Metamagnetism in the electron-doped chemical substitution series URu$_{\mathrm{2}}$Si$_{\mathrm{2-}}_{x}$P$_{x}_{\mathrm{.}}$

The heavy fermion intermetallic URu$_{\mathrm{2}}$Si$_{\mathrm{2}}$ exhibits a rich variety of phenomena, including a transition into an unknown broken symmetry state (hidden-order) below the temperature $T_{\mathrm{0}} \quad =$ 17.5 K, deviations from Fermi liquid behavior, and unconventional superconductivity below $T_{\mathrm{c}} \quad =$ 1.4 K. The substitution series URu$_{\mathrm{2}}$Si$_{\mathrm{2-}}_{x}$P$_{x}$ was recently synthesized for the first time, where Si $\to $ P substitution simultaneously induces a small chemical pressure and causes electronic tuning, resulting in a $T-x$ phase diagram that includes hidden order (x \textless 0.03), a no-order Kondo lattice (0.03 \textless $x $\textless 0.26), and antiferromagnetism (0.26 \textless $x $\textless 0.5).

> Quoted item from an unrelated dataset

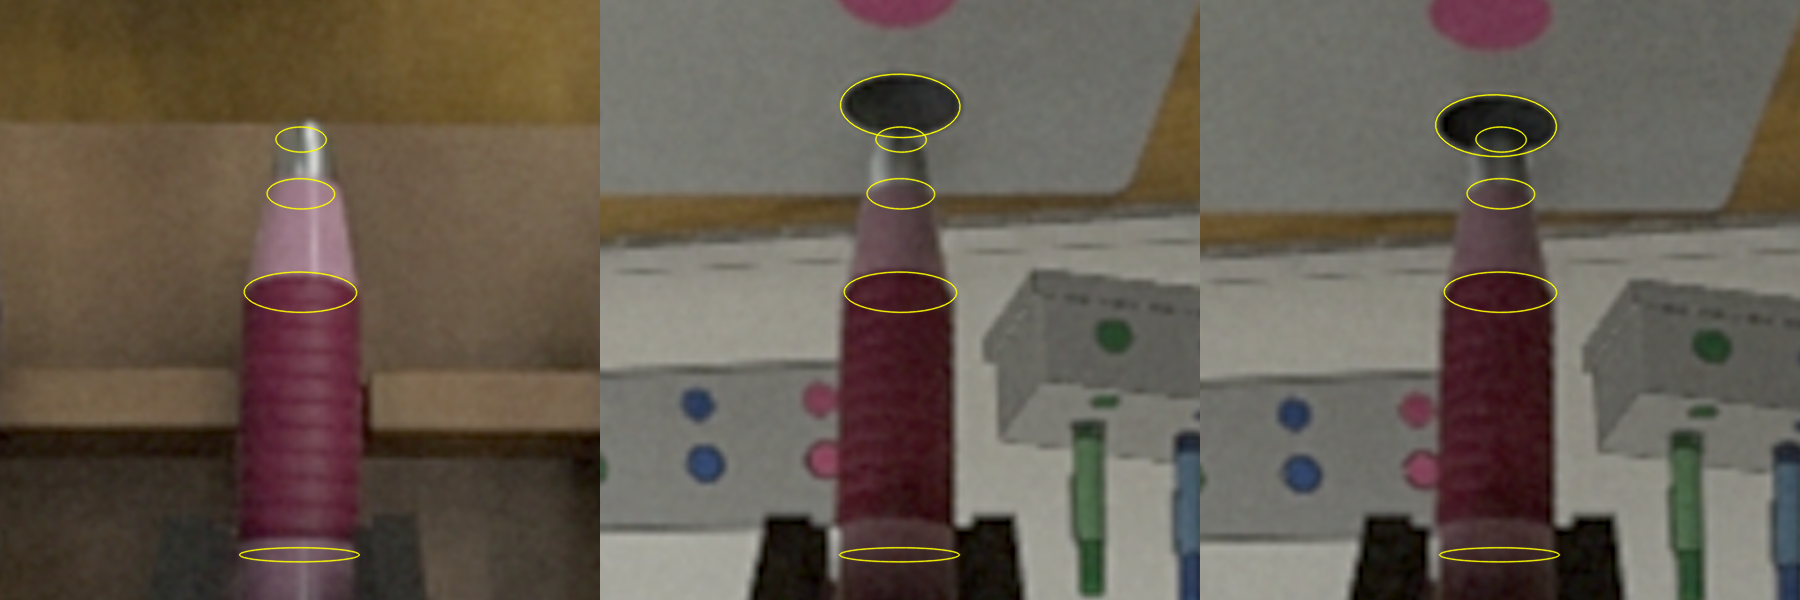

We report magnetoresistance and magnetization studies in pulsed magnetic fields up to $H =$ 65 T that reveal breakdown of the Kondo lattice and several high field ordered states, which vary with $x$. We discuss these results in terms of their relationship to the suppression of hidden order towards zero temperature and the breakdown of the Kondo lattice in high magnetic fields, and compare related metamagnetic correlated electron materials.